A pergunta astuta fez os olhos de Fit se arregalarem por um breve segundo, mas ele logo voltou a encarar Cell com uma expressão desconfiada. — O que você quer dizer com isso?
— Apenas que um homem do seu nível não tem por que aceitar um trabalho que claramente não está confortável em fazer, então para mim está mais que claro que você não está aqui por livre e espontânea vontade — calmamente explicou Cell, lendo
Fit como um livro aberto e deixando o mercenário desconfortável. — Então não, Fit, eu não acho que você vai roubar nosso castelo e dar no pé. Afinal de contas…
Cell puxou uma das mangas verdes que cobriam seu antebraço, e então mostrou para Fit algo em seu pulso que apenas uma coisa seria capaz de marcar eternamente daquela maneira.
Amarras.
O mercenário arregalou os olhos novamente, olhando do pulso marcado do rei regente para sua expressão, que permanecia neutra apesar do peso do que ele tinha acabado de revelar sobre seu passado para o homem à sua frente.
— … Como você chegou na posição que ocupa hoje em dia, conselheiro? — Fit perguntou com a voz rouca, o som arranhando o silêncio da sala. Seus olhos não saíam do pulso de Cell, onde a marca das amarras contava uma história que ele ainda não conhecia, mas de certo entenderia.
O sorriso que Cell lhe ofereceu em resposta foi lento e banhado em uma melancolia profunda, o tipo de expressão que só pertence a quem já viu o fundo do abismo, e que Fit conhecia muito, muito bem.
— Roier me salvou de mim mesmo — foi sua resposta simples, embora o peso de cada palavra parecesse dobrar a gravidade no recinto. — Ele me encontrou quando eu acreditava, com toda a certeza do mundo, que era um caso perdido.

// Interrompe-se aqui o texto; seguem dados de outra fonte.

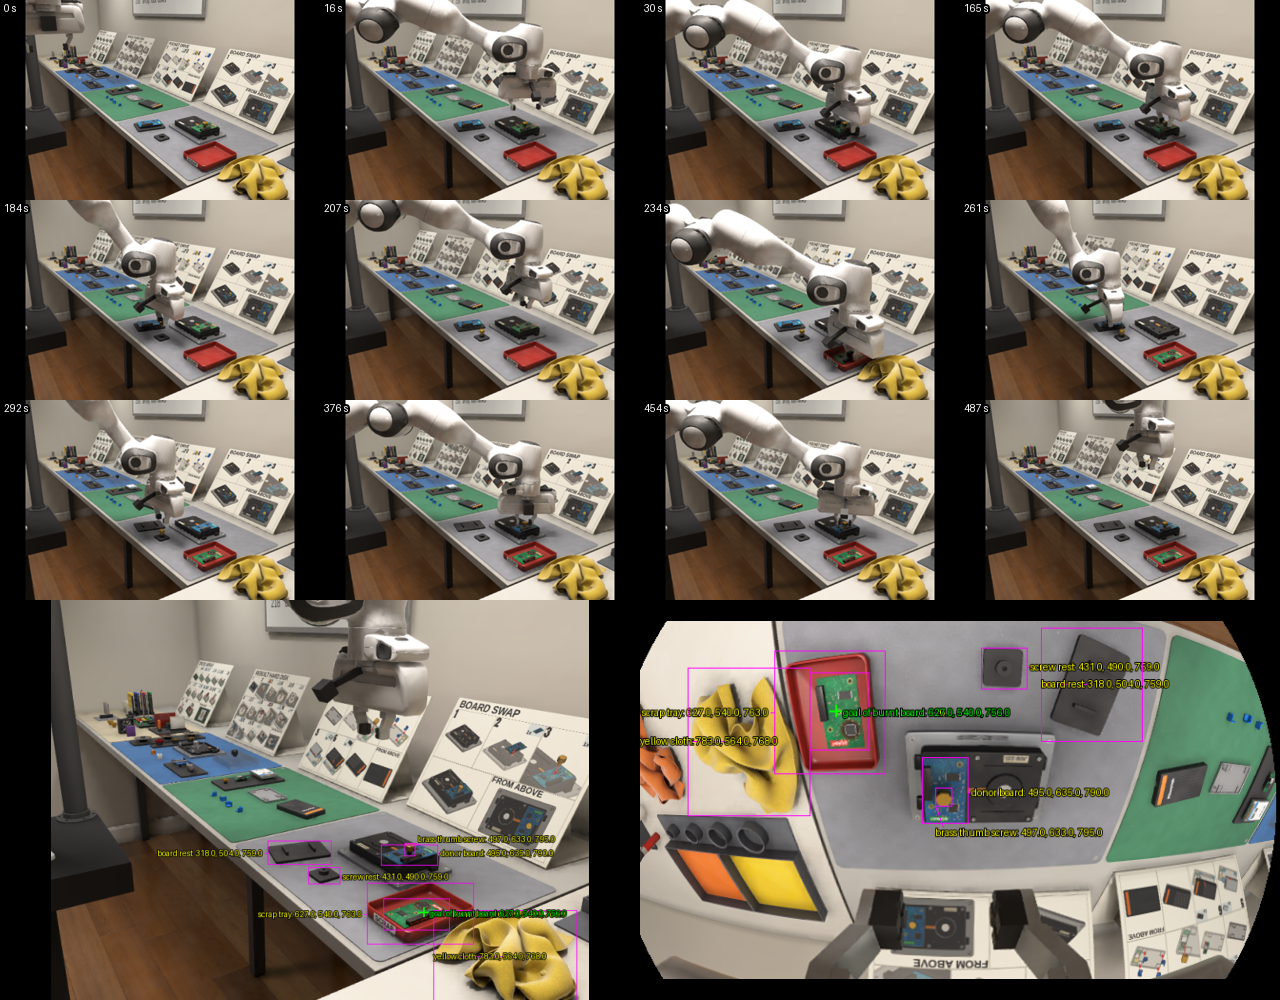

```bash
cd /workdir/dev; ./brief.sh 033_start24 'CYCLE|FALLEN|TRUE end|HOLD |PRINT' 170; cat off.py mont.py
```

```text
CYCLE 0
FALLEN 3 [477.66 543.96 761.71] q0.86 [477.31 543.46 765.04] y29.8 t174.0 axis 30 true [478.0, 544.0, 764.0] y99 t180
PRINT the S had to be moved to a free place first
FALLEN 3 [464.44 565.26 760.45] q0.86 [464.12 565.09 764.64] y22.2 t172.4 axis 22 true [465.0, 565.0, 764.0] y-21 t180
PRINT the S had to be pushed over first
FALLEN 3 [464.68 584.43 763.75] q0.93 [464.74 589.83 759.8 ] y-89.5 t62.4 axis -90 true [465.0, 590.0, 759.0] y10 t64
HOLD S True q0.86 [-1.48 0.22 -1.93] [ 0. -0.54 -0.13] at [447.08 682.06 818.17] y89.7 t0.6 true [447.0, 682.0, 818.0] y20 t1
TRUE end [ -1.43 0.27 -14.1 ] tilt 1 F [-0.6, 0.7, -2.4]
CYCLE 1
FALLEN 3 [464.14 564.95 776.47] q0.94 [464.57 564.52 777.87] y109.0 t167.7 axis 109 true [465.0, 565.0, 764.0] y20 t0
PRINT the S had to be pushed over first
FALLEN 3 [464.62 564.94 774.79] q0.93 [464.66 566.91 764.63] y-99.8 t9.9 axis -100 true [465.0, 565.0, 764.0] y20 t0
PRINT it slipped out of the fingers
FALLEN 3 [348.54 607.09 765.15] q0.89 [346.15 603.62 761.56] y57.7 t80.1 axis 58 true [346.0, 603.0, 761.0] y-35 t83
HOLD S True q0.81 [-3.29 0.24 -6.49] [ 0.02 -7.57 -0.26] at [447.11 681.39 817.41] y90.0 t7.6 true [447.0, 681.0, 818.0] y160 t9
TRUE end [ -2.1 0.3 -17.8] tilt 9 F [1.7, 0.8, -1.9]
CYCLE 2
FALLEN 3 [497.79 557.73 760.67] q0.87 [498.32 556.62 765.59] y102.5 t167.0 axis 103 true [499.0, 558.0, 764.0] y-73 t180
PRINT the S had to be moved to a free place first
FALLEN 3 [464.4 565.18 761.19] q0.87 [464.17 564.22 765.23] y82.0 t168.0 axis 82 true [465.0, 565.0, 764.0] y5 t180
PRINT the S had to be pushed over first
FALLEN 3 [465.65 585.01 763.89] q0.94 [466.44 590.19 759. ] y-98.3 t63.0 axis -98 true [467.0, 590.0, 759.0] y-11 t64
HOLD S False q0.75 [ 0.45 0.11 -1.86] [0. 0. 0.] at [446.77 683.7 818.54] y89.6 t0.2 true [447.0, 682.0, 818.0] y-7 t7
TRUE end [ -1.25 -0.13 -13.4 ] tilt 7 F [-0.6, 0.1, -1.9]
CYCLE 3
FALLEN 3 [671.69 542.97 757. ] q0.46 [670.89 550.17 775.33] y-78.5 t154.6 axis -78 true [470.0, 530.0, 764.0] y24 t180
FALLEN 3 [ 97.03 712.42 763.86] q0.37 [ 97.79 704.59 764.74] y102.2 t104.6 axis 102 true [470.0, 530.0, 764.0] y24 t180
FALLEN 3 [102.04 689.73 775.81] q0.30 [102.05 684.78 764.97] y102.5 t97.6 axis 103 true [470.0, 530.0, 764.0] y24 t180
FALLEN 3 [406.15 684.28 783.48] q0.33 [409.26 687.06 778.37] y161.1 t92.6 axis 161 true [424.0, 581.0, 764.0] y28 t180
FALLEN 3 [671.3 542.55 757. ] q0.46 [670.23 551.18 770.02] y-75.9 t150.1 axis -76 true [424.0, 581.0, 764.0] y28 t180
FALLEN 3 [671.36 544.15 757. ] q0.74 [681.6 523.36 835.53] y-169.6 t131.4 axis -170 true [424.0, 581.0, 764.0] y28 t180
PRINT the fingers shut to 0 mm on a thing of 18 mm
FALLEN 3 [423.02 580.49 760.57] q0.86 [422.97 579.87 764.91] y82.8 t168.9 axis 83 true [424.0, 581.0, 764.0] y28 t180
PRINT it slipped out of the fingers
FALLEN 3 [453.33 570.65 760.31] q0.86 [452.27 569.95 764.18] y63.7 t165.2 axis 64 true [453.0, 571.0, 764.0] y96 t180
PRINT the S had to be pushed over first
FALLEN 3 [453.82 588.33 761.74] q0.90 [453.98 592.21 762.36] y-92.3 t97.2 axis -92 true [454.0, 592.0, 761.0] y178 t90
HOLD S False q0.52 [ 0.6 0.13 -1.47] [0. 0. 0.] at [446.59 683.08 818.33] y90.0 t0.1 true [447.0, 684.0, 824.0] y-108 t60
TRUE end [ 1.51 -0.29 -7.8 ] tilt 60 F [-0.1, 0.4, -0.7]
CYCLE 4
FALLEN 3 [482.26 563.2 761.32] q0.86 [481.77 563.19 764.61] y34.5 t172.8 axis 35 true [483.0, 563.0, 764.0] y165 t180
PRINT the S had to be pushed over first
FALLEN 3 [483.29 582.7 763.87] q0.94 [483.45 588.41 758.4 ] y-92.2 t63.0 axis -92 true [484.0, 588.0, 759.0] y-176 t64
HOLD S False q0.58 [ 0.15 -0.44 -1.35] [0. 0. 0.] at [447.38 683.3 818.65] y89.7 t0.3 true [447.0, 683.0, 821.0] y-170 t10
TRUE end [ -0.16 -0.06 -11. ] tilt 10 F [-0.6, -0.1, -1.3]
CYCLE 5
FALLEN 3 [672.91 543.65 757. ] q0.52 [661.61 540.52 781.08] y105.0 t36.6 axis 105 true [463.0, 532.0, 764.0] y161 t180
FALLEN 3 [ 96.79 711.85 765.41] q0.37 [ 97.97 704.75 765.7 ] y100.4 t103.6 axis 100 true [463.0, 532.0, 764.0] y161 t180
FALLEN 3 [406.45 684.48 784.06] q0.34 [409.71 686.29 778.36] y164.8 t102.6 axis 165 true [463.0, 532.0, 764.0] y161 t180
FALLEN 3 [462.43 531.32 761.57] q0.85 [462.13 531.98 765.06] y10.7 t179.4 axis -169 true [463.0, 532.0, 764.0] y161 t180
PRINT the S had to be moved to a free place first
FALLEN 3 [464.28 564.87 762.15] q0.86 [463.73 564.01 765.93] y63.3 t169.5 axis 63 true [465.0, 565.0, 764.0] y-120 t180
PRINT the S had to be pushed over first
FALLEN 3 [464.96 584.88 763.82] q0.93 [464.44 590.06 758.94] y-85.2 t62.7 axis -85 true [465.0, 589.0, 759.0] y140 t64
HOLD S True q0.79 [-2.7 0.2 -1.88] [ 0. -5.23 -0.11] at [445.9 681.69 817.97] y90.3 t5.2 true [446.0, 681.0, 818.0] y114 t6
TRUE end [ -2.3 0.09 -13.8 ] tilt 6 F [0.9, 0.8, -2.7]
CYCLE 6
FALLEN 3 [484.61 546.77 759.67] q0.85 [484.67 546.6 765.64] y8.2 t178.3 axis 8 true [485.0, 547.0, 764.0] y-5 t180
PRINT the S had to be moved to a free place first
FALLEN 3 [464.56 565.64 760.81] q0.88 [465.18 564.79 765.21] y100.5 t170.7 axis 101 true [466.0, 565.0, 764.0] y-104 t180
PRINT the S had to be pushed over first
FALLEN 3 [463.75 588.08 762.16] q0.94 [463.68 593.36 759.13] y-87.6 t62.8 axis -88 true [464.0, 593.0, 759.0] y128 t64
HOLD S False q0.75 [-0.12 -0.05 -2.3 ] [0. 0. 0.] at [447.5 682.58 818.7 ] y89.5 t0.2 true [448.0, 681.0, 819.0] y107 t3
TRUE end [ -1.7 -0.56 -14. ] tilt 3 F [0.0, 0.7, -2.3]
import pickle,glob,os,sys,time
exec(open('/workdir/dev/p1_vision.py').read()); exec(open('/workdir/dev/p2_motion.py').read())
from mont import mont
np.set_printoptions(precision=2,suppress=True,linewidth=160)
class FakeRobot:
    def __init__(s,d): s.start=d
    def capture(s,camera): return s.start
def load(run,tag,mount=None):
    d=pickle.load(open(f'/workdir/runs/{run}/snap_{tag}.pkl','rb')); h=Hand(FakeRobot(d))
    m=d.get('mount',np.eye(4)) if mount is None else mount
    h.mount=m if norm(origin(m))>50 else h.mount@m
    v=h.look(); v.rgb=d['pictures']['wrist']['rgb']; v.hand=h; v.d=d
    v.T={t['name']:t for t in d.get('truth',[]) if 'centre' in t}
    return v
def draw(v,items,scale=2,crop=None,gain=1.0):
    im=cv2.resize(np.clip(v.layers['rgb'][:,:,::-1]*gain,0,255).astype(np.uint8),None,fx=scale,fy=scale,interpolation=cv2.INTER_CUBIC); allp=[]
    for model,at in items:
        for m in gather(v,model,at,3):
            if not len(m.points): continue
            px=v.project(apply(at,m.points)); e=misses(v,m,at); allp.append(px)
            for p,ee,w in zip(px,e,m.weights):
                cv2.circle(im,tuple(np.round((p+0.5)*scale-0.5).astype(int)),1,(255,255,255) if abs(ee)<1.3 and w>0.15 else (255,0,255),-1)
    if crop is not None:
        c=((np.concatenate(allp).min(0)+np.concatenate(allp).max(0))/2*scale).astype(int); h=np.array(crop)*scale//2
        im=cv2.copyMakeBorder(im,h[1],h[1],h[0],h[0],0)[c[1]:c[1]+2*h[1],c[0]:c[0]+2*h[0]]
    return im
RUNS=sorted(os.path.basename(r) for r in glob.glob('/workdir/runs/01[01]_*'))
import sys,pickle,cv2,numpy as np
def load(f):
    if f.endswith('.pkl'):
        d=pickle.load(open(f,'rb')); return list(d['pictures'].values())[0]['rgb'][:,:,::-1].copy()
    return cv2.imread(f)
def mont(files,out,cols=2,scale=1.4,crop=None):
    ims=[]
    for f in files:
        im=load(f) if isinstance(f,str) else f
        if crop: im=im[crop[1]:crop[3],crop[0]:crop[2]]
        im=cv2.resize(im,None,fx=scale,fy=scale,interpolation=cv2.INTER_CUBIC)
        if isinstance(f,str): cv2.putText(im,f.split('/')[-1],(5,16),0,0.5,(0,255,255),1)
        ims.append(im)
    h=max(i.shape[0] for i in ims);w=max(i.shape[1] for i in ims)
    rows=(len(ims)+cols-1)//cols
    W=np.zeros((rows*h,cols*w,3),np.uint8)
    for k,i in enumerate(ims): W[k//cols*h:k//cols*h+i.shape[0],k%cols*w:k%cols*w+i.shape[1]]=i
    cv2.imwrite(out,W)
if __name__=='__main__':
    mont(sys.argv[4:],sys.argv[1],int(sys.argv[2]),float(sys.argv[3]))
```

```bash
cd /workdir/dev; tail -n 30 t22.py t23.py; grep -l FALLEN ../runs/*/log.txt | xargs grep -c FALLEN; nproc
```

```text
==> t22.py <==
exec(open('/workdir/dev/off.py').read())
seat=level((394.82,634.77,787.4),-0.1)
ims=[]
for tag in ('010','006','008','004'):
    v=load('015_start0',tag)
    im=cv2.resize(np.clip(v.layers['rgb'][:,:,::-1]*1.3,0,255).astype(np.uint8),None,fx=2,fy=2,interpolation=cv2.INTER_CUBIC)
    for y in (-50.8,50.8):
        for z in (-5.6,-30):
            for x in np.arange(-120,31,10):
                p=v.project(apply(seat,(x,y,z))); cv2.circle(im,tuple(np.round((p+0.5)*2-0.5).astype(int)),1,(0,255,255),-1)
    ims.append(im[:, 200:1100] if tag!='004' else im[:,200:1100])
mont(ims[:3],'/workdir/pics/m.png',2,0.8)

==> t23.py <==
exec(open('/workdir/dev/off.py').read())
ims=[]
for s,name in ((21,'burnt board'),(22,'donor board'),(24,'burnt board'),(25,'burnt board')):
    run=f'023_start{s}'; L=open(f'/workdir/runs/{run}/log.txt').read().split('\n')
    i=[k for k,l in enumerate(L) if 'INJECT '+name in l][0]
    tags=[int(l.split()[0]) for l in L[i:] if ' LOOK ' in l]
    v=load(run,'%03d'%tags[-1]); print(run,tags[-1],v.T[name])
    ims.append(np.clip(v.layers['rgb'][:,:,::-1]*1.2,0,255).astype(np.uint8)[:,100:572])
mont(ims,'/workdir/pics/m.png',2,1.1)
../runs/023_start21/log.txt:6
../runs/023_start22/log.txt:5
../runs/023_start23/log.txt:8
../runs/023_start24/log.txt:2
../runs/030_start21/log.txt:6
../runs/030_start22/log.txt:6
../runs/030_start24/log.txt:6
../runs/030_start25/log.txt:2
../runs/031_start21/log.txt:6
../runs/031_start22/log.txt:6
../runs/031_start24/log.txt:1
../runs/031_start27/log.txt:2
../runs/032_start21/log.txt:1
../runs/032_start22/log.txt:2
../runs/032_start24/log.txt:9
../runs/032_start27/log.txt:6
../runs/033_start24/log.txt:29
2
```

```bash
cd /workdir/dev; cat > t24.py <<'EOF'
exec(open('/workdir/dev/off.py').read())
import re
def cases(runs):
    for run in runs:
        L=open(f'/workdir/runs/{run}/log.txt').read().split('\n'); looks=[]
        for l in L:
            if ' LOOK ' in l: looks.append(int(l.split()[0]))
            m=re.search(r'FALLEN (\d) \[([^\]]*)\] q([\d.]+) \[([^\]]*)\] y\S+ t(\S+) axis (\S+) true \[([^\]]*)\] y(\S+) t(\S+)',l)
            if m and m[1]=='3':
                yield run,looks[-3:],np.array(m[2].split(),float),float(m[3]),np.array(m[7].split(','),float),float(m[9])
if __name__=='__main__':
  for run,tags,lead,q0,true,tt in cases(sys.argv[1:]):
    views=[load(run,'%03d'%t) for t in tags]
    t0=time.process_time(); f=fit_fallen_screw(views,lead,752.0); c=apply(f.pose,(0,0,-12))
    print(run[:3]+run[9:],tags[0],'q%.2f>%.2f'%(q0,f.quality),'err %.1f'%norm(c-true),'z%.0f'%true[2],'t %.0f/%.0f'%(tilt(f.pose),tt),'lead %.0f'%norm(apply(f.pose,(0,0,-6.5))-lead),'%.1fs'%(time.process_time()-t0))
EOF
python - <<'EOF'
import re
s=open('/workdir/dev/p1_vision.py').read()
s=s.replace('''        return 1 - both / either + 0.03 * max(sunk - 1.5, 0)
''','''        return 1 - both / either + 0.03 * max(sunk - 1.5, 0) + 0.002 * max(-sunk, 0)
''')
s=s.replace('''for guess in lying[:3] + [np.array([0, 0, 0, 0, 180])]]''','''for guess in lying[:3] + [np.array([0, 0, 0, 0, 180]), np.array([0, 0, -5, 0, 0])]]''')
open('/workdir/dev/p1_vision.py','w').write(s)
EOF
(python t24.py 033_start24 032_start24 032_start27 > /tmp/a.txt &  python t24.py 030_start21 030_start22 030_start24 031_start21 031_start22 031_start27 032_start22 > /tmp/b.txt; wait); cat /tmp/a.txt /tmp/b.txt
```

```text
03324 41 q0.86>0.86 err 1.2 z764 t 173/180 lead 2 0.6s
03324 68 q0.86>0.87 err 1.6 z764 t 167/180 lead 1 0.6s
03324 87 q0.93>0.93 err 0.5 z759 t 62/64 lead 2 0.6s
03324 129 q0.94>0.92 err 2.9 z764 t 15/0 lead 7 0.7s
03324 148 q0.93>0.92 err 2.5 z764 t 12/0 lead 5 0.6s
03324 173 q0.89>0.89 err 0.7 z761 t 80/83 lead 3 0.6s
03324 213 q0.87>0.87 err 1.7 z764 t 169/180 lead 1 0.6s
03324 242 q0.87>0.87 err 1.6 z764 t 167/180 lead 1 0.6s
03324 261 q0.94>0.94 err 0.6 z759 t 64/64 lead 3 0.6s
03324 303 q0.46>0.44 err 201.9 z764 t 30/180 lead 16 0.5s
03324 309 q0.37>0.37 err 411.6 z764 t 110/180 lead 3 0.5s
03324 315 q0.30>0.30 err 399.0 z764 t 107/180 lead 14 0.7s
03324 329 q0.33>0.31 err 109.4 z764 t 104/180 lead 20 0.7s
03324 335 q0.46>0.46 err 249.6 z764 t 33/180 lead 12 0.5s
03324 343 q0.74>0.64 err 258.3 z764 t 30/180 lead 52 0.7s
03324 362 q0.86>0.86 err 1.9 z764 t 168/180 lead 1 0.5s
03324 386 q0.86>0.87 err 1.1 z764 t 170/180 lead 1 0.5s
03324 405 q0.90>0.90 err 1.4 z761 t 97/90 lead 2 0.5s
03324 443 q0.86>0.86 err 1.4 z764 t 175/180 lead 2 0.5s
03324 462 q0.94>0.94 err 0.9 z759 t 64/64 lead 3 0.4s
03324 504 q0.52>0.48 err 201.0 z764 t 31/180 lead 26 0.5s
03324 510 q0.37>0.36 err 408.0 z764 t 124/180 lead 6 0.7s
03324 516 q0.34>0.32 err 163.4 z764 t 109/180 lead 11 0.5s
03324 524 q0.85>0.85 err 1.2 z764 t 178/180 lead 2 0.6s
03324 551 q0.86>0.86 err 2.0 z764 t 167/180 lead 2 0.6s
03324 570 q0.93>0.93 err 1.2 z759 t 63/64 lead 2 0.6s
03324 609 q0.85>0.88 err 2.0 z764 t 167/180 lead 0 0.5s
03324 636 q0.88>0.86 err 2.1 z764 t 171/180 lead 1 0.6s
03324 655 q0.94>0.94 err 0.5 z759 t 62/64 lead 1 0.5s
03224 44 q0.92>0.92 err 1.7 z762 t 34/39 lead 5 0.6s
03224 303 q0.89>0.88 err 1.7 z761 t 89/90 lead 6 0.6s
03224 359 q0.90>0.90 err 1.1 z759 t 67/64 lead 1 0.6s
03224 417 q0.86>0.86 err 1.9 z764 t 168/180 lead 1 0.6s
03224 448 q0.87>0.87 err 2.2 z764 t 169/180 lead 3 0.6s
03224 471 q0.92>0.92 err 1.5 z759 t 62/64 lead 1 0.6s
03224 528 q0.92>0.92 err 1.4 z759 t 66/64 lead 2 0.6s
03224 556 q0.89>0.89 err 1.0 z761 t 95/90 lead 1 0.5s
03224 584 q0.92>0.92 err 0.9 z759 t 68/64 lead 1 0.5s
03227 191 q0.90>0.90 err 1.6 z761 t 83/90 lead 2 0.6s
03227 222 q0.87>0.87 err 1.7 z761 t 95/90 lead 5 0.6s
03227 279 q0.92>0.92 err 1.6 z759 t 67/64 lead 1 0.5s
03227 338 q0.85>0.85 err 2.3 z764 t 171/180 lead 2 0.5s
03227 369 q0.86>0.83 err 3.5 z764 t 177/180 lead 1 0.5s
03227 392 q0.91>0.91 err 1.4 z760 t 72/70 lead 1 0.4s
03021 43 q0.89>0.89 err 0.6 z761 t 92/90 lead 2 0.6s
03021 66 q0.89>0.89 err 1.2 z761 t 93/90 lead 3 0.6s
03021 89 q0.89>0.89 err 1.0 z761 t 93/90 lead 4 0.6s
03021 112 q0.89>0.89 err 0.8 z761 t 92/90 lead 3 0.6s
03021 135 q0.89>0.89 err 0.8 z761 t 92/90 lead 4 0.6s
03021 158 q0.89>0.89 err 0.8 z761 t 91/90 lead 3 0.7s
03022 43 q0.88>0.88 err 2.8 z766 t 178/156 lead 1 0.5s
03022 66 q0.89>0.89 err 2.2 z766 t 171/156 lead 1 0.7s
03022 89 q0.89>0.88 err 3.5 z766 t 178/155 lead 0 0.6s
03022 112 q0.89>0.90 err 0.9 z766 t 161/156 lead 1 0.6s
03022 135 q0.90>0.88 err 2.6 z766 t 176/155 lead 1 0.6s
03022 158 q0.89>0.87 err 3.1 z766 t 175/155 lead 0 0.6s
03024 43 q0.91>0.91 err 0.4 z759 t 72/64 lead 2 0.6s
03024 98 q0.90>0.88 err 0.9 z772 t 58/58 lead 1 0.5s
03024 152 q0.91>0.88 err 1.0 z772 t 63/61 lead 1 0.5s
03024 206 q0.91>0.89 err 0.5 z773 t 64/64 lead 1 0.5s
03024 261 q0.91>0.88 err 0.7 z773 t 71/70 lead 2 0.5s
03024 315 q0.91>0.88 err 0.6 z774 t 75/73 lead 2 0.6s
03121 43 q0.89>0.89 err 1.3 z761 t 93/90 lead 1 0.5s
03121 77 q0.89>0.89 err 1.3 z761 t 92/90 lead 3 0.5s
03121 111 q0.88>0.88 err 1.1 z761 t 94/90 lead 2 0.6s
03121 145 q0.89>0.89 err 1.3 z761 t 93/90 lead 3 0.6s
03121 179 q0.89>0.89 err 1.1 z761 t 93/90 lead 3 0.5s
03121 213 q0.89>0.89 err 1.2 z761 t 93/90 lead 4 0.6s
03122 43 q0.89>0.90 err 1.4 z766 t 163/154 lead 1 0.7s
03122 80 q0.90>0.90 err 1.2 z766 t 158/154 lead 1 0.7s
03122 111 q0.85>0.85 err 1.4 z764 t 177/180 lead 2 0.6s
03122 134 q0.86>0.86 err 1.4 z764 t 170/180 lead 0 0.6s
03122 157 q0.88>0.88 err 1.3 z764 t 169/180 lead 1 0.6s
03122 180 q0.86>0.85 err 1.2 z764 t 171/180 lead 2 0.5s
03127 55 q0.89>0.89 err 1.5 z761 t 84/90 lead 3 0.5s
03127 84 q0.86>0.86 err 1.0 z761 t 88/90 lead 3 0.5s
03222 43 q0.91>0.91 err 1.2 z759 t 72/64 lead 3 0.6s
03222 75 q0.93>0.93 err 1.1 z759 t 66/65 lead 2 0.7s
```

Cell desviou o olhar, um brilho distante atravessando seus olhos antes de ele voltar a dar as costas para o mercenário. Seus passos ecoaram ritmados em direção à saída, mas ele parou no limiar da porta, sua silhueta recortada contra a penumbra do corredor.
— Tente não se entregar às sombras antes da hora, Fit — disse ele, a voz agora mais suave, quase um conselho de um sobrevivente para outro. — Por mais que o mundo tente nos convencer do contrário, todo mundo merece uma segunda chance. Até mesmo monstros como nós.
Tendo dito isso, Cell saiu da sala. O estalo suave da porta se fechando deixou Fit sozinho, mergulhado em seus próprios pensamentos e tentando ignorar os fantasmas de seu passado, que pareciam caçoar dele no fundo de sua consciência.
— Damn — ele murmurou, se deixando tombar em uma das cadeiras novamente e se pondo a esfregar o rosto com a mão mecânica. — What on earth have I gotten myself into?
Infelizmente, o universo não o respondeu. O silêncio da sala era um velho conhecido, que o assombrava já faziam muitos anos. Fit estava sozinho, exatamente como esteve em cada momento de sua trajetória, e depois de um momento de contemplação… acabou por rir desgostoso, balançando a cabeça e mentalmente discordando das palavras de Cell.
Afinal de contas, nem todo monstro merecia salvação — e ele era prova viva disso.